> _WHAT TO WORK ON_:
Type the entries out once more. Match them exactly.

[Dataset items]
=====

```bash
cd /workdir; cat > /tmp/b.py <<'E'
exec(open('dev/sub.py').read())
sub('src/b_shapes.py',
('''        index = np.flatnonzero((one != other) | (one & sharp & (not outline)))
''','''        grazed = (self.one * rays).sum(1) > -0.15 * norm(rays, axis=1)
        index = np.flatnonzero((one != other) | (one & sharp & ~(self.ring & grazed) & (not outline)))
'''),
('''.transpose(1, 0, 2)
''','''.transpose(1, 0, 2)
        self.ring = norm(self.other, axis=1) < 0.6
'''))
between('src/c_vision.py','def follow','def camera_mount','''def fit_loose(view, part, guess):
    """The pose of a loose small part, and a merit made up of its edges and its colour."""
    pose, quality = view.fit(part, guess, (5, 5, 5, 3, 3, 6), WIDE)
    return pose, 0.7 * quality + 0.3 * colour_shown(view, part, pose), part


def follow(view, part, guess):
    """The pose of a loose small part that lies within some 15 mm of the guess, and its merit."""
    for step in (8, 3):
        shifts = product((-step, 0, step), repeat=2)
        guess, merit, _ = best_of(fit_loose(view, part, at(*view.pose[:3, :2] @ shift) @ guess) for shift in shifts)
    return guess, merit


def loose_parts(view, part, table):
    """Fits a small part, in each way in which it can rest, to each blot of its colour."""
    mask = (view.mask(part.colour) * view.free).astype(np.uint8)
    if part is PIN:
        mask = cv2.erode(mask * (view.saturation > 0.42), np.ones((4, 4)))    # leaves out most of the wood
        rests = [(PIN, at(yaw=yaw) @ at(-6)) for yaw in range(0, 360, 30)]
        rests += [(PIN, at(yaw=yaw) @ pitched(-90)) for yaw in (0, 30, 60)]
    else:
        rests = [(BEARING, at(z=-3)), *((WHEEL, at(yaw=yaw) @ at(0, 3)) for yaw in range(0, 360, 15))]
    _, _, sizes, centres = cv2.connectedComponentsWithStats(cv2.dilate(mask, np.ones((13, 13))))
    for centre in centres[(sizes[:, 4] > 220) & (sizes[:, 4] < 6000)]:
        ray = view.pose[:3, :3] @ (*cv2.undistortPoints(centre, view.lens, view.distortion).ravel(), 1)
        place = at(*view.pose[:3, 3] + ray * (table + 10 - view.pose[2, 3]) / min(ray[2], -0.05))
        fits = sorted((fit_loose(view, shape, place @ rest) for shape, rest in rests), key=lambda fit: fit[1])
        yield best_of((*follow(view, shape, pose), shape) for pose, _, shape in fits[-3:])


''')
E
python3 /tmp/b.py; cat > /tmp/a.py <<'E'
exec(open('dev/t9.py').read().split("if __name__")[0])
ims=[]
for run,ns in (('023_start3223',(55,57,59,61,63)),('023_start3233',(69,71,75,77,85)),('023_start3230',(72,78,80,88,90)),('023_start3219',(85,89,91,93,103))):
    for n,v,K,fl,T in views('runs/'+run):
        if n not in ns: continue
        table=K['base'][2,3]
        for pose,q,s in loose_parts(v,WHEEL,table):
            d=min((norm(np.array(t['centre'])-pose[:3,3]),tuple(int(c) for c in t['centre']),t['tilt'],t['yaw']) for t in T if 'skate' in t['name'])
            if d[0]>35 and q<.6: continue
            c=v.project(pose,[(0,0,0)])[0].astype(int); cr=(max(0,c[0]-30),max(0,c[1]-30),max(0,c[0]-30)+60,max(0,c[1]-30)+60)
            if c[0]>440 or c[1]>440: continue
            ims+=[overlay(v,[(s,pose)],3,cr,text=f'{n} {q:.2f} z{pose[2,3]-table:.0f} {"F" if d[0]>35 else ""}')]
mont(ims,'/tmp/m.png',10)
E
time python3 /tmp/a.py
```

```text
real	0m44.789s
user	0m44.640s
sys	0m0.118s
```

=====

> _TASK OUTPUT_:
```bash
cd /workdir; cat > /tmp/b.py <<'E'
exec(open('dev/sub.py').read())
sub('src/b_shapes.py',
('''        index = np.flatnonzero((one != other) | (one & sharp & (not outline)))
''','''        grazed = (self.one * rays).sum(1) > -0.15 * norm(rays, axis=1)
        index = np.flatnonzero((one != other) | (one & sharp & ~(self.ring & grazed) & (not outline)))
'''),
('''.transpose(1, 0, 2)
''','''.transpose(1, 0, 2)
        self.ring = norm(self.other, axis=1) < 0.6
'''))
between('src/c_vision.py','def follow','def camera_mount','''def fit_loose(view, part, guess):
    """The pose of a loose small part, and a merit made up of its edges and its colour."""
    pose, quality = view.fit(part, guess, (5, 5, 5, 3, 3, 6), WIDE)
    return pose, 0.7 * quality + 0.3 * colour_shown(view, part, pose), part


def follow(view, part, guess):
    """The pose of a loose small part that lies within some 15 mm of the guess, and its merit."""
    for step in (8, 3):
        shifts = product((-step, 0, step), repeat=2)
        guess, merit, _ = best_of(fit_loose(view, part, at(*view.pose[:3, :2] @ shift) @ guess) for shift in shifts)
    return guess, merit


def loose_parts(view, part, table):
    """Fits a small part, in each way in which it can rest, to each blot of its colour."""
    mask = (view.mask(part.colour) * view.free).astype(np.uint8)
    if part is PIN:
        mask = cv2.erode(mask * (view.saturation > 0.42), np.ones((4, 4)))    # leaves out most of the wood
        rests = [(PIN, at(yaw=yaw) @ at(-6)) for yaw in range(0, 360, 30)]
        rests += [(PIN, at(yaw=yaw) @ pitched(-90)) for yaw in (0, 30, 60)]
    else:
        rests = [(BEARING, at(z=-3)), *((WHEEL, at(yaw=yaw) @ at(0, 3)) for yaw in range(0, 360, 15))]
    _, _, sizes, centres = cv2.connectedComponentsWithStats(cv2.dilate(mask, np.ones((13, 13))))
    for centre in centres[(sizes[:, 4] > 220) & (sizes[:, 4] < 6000)]:
        ray = view.pose[:3, :3] @ (*cv2.undistortPoints(centre, view.lens, view.distortion).ravel(), 1)
        place = at(*view.pose[:3, 3] + ray * (table + 10 - view.pose[2, 3]) / min(ray[2], -0.05))
        fits = sorted((fit_loose(view, shape, place @ rest) for shape, rest in rests), key=lambda fit: fit[1])
        yield best_of((*follow(view, shape, pose), shape) for pose, _, shape in fits[-3:])


''')
E
python3 /tmp/b.py; cat > /tmp/a.py <<'E'
exec(open('dev/t9.py').read().split("if __name__")[0])
ims=[]
for run,ns in (('023_start3223',(55,57,59,61,63)),('023_start3233',(69,71,75,77,85)),('023_start3230',(72,78,80,88,90)),('023_start3219',(85,89,91,93,103))):
    for n,v,K,fl,T in views('runs/'+run):
        if n not in ns: continue
        table=K['base'][2,3]
        for pose,q,s in loose_parts(v,WHEEL,table):
            d=min((norm(np.array(t['centre'])-pose[:3,3]),tuple(int(c) for c in t['centre']),t['tilt'],t['yaw']) for t in T if 'skate' in t['name'])
            if d[0]>35 and q<.6: continue
            c=v.project(pose,[(0,0,0)])[0].astype(int); cr=(max(0,c[0]-30),max(0,c[1]-30),max(0,c[0]-30)+60,max(0,c[1]-30)+60)
            if c[0]>440 or c[1]>440: continue
            ims+=[overlay(v,[(s,pose)],3,cr,text=f'{n} {q:.2f} z{pose[2,3]-table:.0f} {"F" if d[0]>35 else ""}')]
mont(ims,'/tmp/m.png',10)
E
time python3 /tmp/a.py
```

```text
real	0m44.789s
user	0m44.640s
sys	0m0.118s
```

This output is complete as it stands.